Beyfortus is anticipated to be available for the upcoming 2024/25 RSV season, in line with existing Japanese guidelines. Iskra Reic, Executive Vice President, Vaccines and Immune Therapies, AstraZeneca, said: “The approval of Beyfortus means it is possible for the first time to prevent serious respiratory disease due to RSV for all infants in Japan and reduce the infectious disease burden on healthcare systems.

Beyond Beyfortus, AstraZeneca has also garnered approval in Japan for another significant combination therapy, Truqap (capivasertib) partnered with Faslodex (fulvestrant), targeting advanced HR-positive breast cancer post progression with endocrine therapy.
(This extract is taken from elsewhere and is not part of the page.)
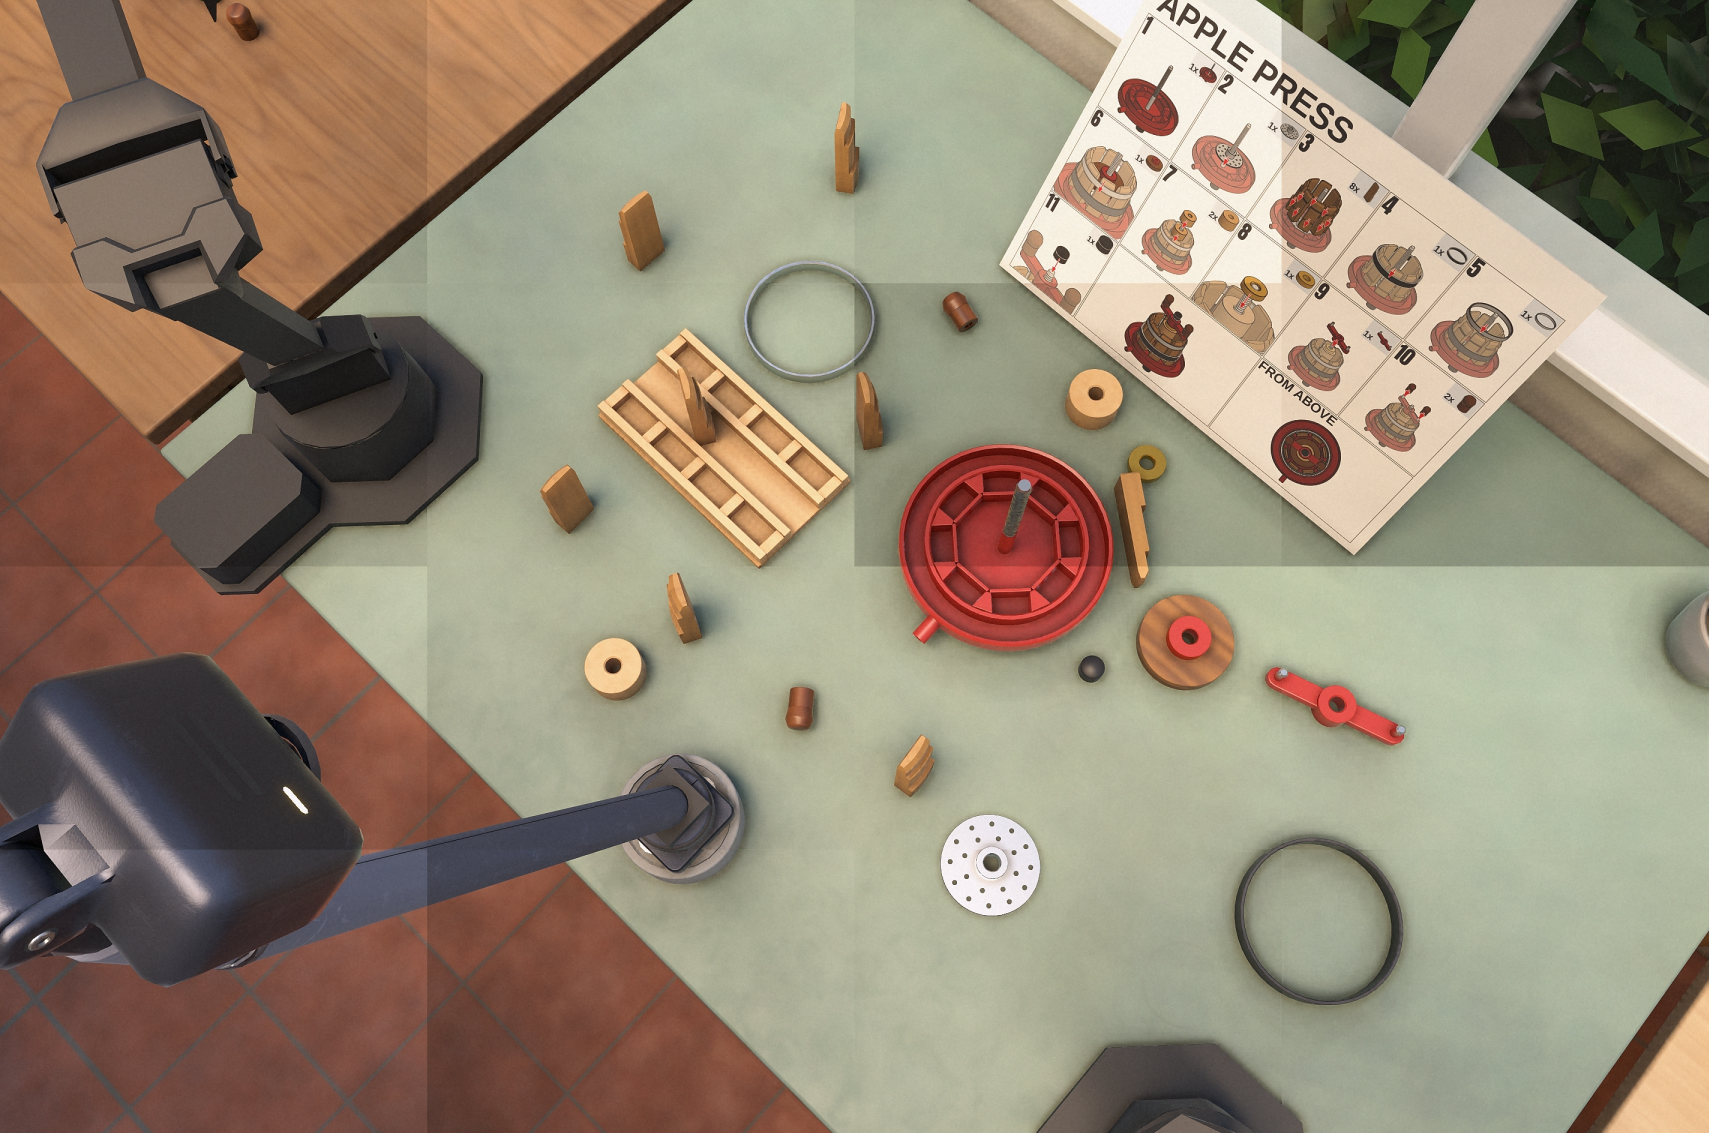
The approval was based on the encouraging outcomes of the CAPItello-291 Phase III trial, where this combination manifested a remarkable 50% reduction in the risk of disease progression or death when compared to Faslodex alone, specifically in the biomarker-altered population.

The financial markets have reacted positively to these recent approvals. AstraZeneca's Nasdaq-listed shares trading up 2.9% through the regular session Wednesday as the news bedded in, underscoring the market's confidence in the company's innovative ventures in drug development.

Sanofi shares on the other hand have not fared so well, with a 0.42% loss to end the day in the red.

Looking to the future, the planned inclusion for 2024/25 RSV season pinpoints a significant stride forward in pre-emptive paediatric care, and could help shine further lights on AZN. We will watch to see how this one opens in the London session, but a very firm finish to the day on Nasdaq.